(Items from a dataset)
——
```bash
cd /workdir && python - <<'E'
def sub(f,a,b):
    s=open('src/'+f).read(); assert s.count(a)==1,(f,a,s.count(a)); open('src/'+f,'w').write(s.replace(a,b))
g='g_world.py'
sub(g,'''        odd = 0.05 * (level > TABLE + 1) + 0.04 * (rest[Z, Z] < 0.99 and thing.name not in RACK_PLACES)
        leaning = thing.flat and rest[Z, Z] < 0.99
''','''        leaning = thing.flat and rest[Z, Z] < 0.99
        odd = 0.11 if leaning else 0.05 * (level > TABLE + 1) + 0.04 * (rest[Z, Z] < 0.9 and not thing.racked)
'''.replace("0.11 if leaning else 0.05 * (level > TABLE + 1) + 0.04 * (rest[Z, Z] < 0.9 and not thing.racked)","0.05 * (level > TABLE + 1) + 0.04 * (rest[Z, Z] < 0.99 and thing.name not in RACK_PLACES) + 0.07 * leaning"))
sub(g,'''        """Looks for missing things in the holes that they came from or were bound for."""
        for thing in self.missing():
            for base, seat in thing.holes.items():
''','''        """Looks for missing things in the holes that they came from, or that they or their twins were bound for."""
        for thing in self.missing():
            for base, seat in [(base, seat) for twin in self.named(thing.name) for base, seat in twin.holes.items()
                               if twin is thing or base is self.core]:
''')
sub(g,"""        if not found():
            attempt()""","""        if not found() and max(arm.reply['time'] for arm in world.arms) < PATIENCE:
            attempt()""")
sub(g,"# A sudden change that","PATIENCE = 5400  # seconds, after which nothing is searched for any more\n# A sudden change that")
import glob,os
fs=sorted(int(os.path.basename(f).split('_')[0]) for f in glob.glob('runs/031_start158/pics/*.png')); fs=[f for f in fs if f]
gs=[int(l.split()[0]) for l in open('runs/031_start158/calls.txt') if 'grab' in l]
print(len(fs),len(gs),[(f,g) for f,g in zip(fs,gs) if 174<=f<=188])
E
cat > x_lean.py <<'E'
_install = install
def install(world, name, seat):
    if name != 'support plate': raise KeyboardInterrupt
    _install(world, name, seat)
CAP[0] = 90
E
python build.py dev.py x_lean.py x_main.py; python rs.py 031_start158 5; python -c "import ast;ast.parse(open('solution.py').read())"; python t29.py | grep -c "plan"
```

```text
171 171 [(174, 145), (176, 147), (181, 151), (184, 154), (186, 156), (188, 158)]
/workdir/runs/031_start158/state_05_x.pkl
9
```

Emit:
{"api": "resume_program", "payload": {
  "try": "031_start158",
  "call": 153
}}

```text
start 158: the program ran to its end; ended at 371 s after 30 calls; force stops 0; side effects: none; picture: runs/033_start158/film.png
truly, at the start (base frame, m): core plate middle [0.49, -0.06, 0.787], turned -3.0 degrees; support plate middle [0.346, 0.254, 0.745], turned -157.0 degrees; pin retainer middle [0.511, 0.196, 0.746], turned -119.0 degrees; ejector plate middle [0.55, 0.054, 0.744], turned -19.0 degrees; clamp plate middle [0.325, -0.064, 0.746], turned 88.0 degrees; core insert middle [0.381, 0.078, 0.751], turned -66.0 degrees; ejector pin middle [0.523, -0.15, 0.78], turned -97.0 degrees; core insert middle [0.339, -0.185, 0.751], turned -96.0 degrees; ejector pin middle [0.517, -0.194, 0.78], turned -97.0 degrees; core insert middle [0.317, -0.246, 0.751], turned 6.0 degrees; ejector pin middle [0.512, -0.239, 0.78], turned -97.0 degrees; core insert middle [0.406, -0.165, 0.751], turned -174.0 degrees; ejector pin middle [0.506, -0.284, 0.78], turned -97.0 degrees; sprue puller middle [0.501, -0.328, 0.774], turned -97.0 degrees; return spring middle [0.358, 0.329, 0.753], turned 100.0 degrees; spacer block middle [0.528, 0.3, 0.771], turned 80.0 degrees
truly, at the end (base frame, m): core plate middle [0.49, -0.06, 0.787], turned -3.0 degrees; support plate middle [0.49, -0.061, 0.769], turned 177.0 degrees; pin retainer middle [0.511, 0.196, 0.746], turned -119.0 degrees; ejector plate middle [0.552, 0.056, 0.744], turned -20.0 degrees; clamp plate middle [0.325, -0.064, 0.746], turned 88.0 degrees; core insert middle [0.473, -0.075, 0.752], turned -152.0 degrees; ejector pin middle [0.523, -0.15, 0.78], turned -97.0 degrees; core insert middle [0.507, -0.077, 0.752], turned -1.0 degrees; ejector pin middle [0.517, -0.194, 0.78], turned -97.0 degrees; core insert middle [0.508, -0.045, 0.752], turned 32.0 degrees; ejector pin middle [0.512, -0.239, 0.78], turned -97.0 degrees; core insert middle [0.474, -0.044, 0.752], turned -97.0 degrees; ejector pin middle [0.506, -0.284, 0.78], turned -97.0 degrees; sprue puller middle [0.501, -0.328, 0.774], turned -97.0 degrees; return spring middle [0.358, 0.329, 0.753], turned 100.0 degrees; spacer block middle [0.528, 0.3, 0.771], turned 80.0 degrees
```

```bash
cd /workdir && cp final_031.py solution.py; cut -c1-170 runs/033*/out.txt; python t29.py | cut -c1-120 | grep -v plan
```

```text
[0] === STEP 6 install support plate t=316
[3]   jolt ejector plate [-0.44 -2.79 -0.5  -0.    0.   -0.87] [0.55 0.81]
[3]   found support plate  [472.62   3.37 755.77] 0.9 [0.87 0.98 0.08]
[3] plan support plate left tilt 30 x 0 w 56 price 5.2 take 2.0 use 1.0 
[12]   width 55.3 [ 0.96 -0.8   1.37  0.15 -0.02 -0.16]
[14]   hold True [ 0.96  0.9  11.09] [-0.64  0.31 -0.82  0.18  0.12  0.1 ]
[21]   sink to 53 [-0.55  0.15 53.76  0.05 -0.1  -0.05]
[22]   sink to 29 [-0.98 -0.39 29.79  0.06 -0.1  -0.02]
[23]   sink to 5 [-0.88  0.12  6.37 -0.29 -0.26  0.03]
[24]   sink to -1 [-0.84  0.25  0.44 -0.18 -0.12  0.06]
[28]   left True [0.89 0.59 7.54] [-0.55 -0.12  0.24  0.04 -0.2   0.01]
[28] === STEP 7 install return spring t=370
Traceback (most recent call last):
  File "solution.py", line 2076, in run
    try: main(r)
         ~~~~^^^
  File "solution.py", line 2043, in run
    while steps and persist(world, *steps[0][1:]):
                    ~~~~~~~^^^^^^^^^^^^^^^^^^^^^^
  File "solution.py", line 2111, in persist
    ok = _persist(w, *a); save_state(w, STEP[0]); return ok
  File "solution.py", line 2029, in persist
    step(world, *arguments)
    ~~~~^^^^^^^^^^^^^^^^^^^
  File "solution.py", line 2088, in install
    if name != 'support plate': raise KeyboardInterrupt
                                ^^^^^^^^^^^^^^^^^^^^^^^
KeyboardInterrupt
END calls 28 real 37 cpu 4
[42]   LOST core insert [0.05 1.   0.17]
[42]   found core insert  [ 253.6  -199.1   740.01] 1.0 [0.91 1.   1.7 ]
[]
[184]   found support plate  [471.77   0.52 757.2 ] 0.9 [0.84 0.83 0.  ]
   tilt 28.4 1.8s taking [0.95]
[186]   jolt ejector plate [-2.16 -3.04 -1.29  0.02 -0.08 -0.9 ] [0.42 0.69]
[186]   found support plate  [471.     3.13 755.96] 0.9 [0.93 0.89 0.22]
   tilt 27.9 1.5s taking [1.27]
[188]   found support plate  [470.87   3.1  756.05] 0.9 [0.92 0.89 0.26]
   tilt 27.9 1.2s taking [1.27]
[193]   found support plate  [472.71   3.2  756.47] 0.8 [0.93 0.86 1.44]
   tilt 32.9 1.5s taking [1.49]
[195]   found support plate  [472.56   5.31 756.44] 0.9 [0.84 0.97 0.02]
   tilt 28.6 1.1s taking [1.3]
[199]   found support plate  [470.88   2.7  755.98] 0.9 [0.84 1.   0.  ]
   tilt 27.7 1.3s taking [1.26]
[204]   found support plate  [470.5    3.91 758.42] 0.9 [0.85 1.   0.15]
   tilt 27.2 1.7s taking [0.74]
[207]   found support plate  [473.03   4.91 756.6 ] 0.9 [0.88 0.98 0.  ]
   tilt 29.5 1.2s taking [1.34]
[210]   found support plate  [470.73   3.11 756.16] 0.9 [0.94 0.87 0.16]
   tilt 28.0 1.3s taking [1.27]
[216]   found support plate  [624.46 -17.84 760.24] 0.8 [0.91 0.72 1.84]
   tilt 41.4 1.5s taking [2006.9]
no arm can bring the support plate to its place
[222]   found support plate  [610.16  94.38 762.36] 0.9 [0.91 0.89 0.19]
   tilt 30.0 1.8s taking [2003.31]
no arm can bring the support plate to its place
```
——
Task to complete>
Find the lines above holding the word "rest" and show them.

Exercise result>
sub(g,'''        odd = 0.05 * (level > TABLE + 1) + 0.04 * (rest[Z, Z] < 0.99 and thing.name not in RACK_PLACES)
        leaning = thing.flat and rest[Z, Z] < 0.99
''','''        leaning = thing.flat and rest[Z, Z] < 0.99
        odd = 0.11 if leaning else 0.05 * (level > TABLE + 1) + 0.04 * (rest[Z, Z] < 0.9 and not thing.racked)
'''.replace("0.11 if leaning else 0.05 * (level > TABLE + 1) + 0.04 * (rest[Z, Z] < 0.9 and not thing.racked)","0.05 * (level > TABLE + 1) + 0.04 * (rest[Z, Z] < 0.99 and thing.name not in RACK_PLACES) + 0.07 * leaning"))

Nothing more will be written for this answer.